Though this is the conventional definition of “retail merchandising,” there’s a whole lot more that goes on before products hit the shelves. Not often discussed is the upstream process of merchandising that considers how retailers procure products and deal with their suppliers. The merchandising management process addresses all initiatives to purchase products, manage retail inventory, distribute products, and finalize financial agreements (purchase orders) with suppliers.
This article will expand upon the idea of merchandising, shed light on the lack of software tools in the space, and provide you with in-depth insight into the world of the retail buyer and their immense responsibility to their organizations.
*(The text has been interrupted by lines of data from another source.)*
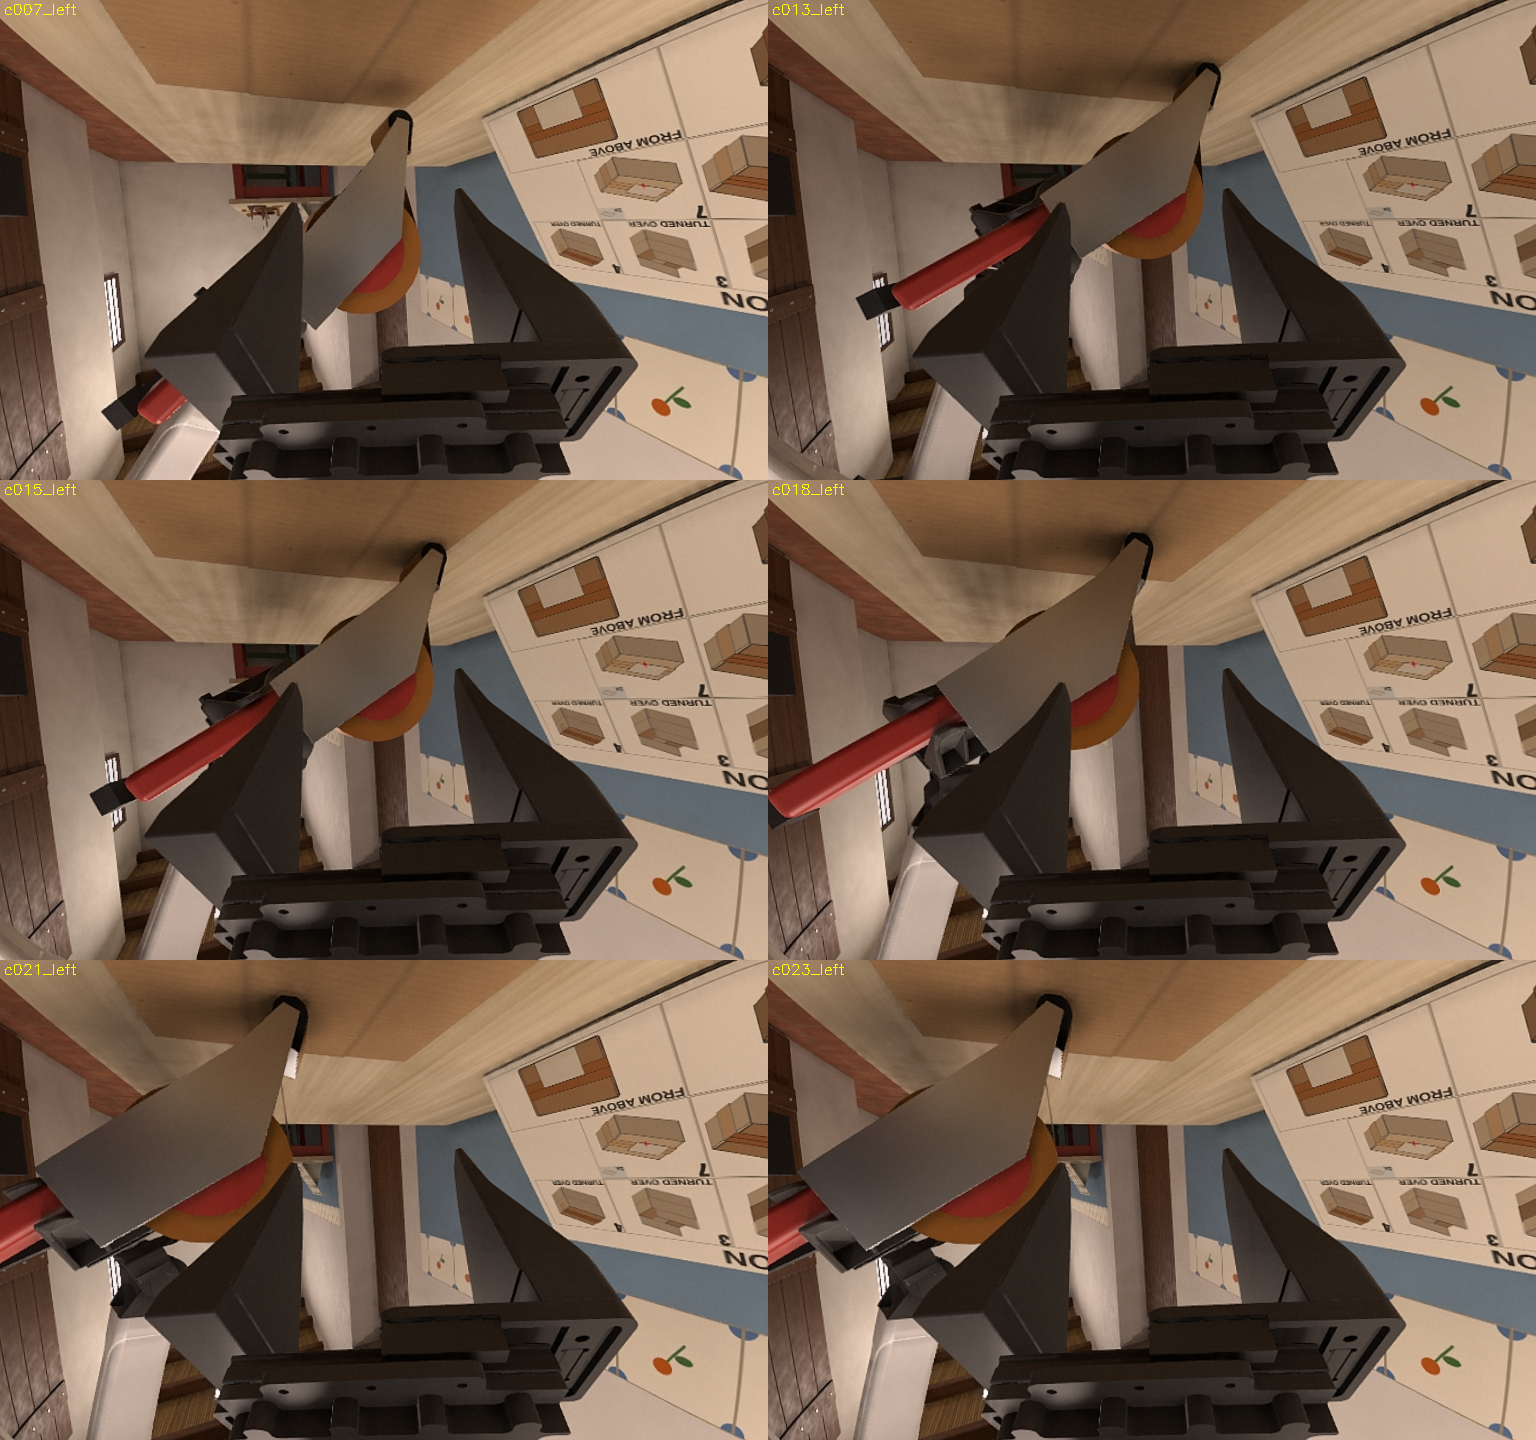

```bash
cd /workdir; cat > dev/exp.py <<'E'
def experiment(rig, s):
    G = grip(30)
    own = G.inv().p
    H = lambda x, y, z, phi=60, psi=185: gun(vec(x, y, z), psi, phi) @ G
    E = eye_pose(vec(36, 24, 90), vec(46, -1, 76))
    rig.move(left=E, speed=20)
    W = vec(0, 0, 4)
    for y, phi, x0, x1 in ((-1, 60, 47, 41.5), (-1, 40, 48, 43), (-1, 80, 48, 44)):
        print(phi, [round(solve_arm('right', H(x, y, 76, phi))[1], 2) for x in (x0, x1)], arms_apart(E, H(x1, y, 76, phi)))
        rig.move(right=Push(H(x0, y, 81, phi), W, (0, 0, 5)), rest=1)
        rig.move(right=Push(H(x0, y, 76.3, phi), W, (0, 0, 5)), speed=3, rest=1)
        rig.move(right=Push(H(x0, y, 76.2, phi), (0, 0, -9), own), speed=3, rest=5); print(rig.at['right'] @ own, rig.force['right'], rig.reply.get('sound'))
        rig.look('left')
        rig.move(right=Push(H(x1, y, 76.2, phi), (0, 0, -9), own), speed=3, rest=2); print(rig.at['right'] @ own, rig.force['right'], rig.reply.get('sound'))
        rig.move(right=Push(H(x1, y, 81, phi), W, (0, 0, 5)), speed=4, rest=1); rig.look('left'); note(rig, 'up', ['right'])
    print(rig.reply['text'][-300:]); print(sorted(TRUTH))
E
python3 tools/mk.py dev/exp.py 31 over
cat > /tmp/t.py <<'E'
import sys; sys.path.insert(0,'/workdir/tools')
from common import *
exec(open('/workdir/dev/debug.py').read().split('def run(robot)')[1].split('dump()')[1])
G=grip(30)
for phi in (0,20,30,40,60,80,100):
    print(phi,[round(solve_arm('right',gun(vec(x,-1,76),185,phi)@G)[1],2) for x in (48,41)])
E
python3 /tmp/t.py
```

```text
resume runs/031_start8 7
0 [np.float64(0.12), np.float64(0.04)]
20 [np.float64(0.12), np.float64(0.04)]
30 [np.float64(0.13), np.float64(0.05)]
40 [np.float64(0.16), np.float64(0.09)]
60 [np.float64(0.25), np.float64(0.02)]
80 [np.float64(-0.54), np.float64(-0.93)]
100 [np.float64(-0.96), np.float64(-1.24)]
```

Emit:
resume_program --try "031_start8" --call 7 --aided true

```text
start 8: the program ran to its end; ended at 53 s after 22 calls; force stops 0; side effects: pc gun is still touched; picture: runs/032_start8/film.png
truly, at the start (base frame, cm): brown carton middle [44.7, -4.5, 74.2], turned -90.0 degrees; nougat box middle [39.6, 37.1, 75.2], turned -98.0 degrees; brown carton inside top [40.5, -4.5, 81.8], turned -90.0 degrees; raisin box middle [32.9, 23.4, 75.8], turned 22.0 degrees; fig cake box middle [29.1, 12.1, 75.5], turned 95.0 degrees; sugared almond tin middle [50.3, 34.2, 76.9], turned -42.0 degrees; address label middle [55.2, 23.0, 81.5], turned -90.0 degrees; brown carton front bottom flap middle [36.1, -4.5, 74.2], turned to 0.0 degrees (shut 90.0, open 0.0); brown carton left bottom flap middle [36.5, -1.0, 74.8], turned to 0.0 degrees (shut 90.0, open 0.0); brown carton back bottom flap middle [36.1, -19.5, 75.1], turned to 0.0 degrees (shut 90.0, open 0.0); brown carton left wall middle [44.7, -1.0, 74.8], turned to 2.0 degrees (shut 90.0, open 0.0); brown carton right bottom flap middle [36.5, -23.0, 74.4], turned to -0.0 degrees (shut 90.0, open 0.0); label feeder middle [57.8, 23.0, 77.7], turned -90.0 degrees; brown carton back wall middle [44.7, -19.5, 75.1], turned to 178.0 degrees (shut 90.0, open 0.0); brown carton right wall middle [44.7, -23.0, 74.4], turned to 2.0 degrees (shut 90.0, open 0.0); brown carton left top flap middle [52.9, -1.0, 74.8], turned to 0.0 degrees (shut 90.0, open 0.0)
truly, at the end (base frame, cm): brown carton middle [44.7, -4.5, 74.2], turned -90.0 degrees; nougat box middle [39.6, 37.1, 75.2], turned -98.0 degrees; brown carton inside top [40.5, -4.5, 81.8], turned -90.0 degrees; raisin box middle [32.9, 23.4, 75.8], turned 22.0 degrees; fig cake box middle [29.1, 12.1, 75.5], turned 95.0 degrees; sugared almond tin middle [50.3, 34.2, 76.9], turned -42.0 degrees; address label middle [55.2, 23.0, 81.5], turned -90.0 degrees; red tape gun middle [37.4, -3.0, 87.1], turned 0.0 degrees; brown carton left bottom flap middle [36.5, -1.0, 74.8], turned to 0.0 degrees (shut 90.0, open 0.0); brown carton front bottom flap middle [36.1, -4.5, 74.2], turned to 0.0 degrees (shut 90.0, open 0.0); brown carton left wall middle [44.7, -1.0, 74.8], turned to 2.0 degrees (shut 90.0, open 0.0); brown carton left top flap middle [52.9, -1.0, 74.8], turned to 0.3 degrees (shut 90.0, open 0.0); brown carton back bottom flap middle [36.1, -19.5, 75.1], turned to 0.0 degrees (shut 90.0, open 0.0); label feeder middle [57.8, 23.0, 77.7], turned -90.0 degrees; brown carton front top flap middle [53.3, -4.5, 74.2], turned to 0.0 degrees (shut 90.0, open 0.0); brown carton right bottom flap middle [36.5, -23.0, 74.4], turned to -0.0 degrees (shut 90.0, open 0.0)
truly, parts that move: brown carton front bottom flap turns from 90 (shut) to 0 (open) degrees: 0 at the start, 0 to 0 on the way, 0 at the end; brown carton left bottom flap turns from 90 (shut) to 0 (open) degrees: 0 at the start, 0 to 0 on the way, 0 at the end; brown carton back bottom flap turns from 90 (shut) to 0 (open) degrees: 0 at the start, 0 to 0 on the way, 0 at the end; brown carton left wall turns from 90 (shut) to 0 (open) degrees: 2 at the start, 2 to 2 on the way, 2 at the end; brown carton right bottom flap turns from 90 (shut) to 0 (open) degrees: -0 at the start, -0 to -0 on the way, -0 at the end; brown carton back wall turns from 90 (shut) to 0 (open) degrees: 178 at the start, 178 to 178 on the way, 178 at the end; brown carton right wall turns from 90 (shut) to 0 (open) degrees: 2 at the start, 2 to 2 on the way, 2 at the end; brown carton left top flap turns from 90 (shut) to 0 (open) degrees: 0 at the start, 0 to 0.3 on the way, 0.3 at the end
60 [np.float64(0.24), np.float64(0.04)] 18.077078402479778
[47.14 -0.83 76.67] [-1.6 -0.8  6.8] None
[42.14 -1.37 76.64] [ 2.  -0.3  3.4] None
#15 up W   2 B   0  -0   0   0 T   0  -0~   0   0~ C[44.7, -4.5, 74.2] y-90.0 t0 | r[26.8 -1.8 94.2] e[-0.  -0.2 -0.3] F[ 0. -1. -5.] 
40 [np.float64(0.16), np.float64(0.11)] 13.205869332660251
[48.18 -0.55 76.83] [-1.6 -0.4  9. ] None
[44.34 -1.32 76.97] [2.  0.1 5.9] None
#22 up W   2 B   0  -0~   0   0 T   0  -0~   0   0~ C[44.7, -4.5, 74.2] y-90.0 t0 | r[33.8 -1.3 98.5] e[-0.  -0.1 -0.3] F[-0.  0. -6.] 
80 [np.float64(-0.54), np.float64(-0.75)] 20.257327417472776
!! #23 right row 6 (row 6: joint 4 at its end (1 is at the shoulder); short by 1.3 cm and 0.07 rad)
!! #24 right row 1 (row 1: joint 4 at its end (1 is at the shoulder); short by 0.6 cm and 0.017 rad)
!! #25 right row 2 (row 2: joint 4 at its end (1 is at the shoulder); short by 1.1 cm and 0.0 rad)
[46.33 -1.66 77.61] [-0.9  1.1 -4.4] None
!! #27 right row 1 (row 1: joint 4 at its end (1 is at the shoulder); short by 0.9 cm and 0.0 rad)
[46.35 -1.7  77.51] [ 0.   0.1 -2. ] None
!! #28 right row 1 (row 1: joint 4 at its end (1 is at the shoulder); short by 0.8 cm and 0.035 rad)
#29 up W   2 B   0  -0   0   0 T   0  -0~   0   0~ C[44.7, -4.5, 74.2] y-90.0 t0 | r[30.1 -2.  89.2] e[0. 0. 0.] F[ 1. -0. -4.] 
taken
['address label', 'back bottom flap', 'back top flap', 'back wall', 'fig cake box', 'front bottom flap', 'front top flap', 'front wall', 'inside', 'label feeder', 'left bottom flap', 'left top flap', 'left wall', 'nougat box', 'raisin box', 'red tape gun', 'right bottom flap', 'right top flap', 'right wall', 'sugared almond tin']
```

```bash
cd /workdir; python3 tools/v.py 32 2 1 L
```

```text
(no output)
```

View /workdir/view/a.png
Here’s the quick navigation guide to the essentials:
- A Day in the Life of a Retail Buyer
- Who’s Involved in Merchandising
- Product Customization - Differentiating From Retail Competitors
- Buyers at the World’s Largest Retailers
- A Critical Gap in Technology for Retail Buyers
- Advancements in Merchandising Management Software
- Retail Merchandising Software for In-Store Display (Planogram)
- Improve Your Merchandising Management with Surefront Unified Product Collaboration Platform
A Day in the Life of a Retail Buyer
Retailer buyers, often referred to as Category Managers, are the purchasing professionals within a retail organization, from the likes of Target to Nordstrom to smaller mom-and-pop outfits, who source products from brands and suppliers and choose which products to bring in for resale. Generally, buyers will have certain departments or categories they focus on specifically.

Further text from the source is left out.